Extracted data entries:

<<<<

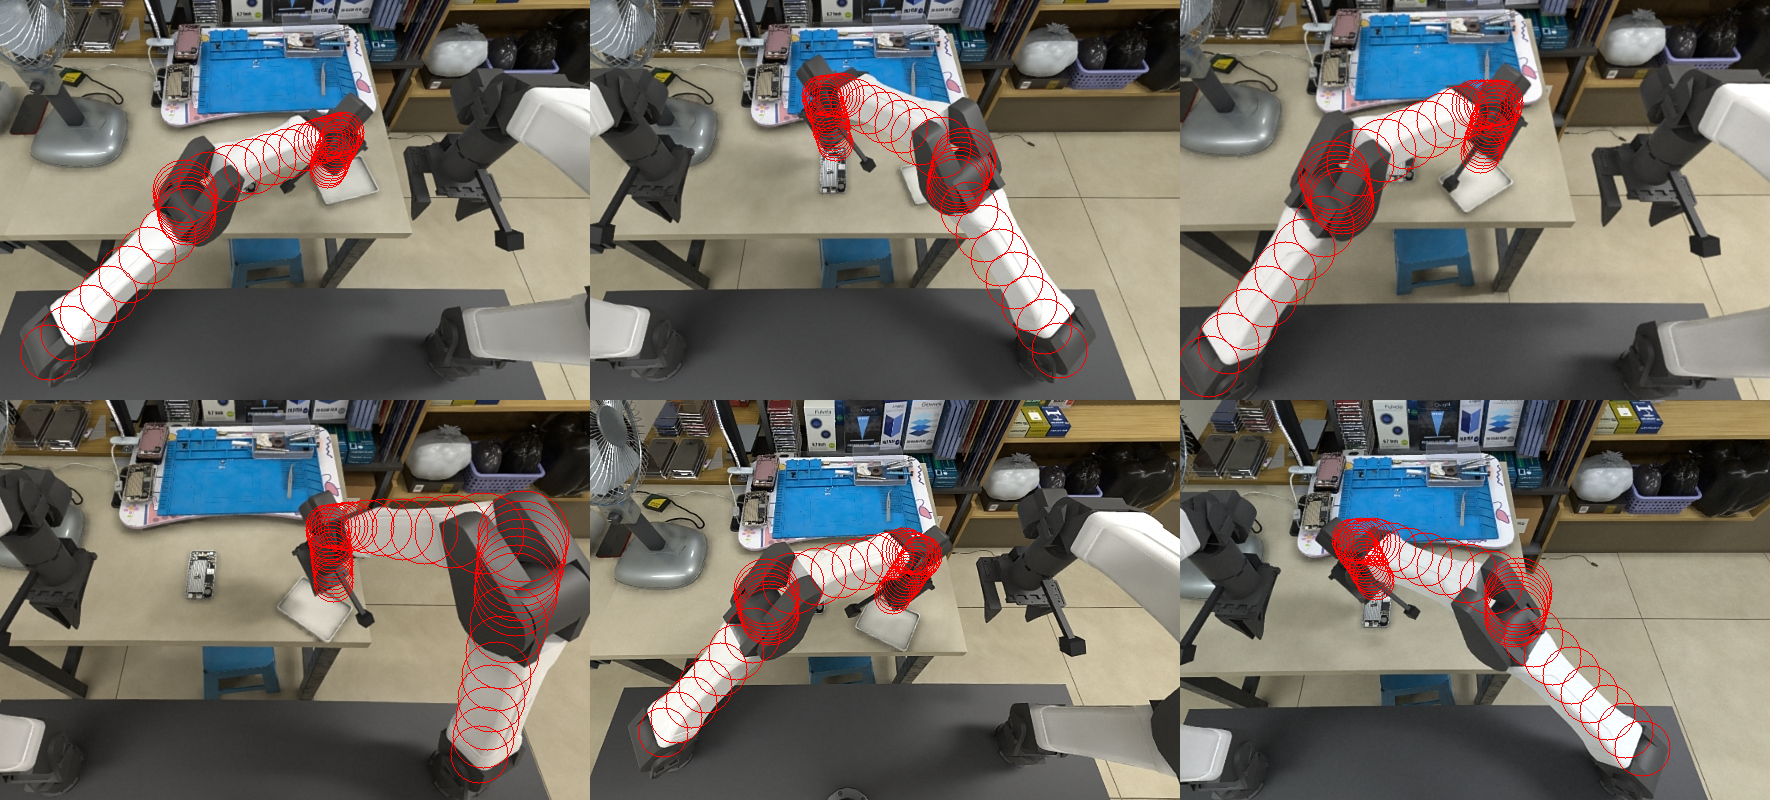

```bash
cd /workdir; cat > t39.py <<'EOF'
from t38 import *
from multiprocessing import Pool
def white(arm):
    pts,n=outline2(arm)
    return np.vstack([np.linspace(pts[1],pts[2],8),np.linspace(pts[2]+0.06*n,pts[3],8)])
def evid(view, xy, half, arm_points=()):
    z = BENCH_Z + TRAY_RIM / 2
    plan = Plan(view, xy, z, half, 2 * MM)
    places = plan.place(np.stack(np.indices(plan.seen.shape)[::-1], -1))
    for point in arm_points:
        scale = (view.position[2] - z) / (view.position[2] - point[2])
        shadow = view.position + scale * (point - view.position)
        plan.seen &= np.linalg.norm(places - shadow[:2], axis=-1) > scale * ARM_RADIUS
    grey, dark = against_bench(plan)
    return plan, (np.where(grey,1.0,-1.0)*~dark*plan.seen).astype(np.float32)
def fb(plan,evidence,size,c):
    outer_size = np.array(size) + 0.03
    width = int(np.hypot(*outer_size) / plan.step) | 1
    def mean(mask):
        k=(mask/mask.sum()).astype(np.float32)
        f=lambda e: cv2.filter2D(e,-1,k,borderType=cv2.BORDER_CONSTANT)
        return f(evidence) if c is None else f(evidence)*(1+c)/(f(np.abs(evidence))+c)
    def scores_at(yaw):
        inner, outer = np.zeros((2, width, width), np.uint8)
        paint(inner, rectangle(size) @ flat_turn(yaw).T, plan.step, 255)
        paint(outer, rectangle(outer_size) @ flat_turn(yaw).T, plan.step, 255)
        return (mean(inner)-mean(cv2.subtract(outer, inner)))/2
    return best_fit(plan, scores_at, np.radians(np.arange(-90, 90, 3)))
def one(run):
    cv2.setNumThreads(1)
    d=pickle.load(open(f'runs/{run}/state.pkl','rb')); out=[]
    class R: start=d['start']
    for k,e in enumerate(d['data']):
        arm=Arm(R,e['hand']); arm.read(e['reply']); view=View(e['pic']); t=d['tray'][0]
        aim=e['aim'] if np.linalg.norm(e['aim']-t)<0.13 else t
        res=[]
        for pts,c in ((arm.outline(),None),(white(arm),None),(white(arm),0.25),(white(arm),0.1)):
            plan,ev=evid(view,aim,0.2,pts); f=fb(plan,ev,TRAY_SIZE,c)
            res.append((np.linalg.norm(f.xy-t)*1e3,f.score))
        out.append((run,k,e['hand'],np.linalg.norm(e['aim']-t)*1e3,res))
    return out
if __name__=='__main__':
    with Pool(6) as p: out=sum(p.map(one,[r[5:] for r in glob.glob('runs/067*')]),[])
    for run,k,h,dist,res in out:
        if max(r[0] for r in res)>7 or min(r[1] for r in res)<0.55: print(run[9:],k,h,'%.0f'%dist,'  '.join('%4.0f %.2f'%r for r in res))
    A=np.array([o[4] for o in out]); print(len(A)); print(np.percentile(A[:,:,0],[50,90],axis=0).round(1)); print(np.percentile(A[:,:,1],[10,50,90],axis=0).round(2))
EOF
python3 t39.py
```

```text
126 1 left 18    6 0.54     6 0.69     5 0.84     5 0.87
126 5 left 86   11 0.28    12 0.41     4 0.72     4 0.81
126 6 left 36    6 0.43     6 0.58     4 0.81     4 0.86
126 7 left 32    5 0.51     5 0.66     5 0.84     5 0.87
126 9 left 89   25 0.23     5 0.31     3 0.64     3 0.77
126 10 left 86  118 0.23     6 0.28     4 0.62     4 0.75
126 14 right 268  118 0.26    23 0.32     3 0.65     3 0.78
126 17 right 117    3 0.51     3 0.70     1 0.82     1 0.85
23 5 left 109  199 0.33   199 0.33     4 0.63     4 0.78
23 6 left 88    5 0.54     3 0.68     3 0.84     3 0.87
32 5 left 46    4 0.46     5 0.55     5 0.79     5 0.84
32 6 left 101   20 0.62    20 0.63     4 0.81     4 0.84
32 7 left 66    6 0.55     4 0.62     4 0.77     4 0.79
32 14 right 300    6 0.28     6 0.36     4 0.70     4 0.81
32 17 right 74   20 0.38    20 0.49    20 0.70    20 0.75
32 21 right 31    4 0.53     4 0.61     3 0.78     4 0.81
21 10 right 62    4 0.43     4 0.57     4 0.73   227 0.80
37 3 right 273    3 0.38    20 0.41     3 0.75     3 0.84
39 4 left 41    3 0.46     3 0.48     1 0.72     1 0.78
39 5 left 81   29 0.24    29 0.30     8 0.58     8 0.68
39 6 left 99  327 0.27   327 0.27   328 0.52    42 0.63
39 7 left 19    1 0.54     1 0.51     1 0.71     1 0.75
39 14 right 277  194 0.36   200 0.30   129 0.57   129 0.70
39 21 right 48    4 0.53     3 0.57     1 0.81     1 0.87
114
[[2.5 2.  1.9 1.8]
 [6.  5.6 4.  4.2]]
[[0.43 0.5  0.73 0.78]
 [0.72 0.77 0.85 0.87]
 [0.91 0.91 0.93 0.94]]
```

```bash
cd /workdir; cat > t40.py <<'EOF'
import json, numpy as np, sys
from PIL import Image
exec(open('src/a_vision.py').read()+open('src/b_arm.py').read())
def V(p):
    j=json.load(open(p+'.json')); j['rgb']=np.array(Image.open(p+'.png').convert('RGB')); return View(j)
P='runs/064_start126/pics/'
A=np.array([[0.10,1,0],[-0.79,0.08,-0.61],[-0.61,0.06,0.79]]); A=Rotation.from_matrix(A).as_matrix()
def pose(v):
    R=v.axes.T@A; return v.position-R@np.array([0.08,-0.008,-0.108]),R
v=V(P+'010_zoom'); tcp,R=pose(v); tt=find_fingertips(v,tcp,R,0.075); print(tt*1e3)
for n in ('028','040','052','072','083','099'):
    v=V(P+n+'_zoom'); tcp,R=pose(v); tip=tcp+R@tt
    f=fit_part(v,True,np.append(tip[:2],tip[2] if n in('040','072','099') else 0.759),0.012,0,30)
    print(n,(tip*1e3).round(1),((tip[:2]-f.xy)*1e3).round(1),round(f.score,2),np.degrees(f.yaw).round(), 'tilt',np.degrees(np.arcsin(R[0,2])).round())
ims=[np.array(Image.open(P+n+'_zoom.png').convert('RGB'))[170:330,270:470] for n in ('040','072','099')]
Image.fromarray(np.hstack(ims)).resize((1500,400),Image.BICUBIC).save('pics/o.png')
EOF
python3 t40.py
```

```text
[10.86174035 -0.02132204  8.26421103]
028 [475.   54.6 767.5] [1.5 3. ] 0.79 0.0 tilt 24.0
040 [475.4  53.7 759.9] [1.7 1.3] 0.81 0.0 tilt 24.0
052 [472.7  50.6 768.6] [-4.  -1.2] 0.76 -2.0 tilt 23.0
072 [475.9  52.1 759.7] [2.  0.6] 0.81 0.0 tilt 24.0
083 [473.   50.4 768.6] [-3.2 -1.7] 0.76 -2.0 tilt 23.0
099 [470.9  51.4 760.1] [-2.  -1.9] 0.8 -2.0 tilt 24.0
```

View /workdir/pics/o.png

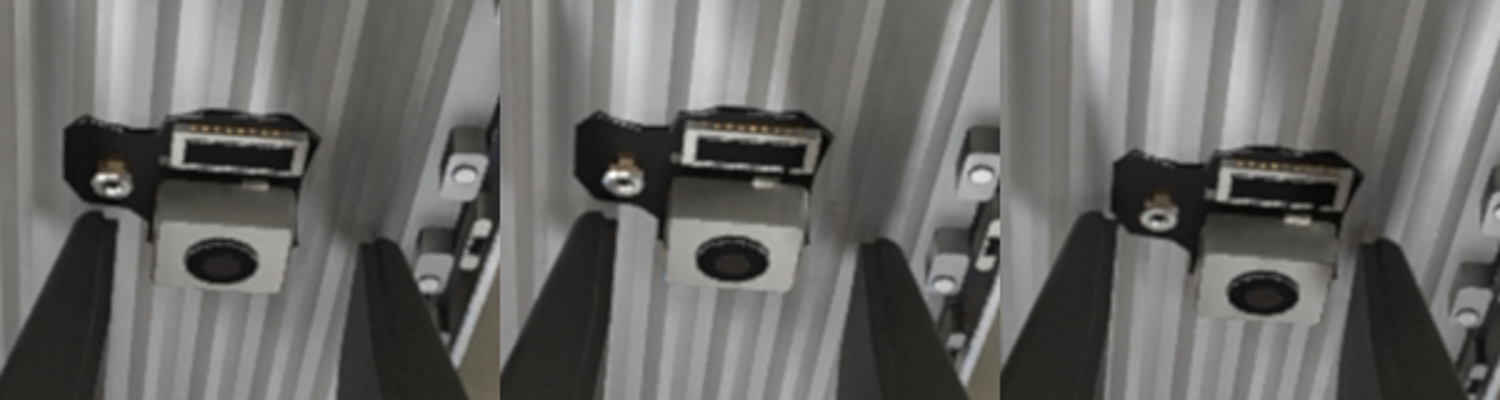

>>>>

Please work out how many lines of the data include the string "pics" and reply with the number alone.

3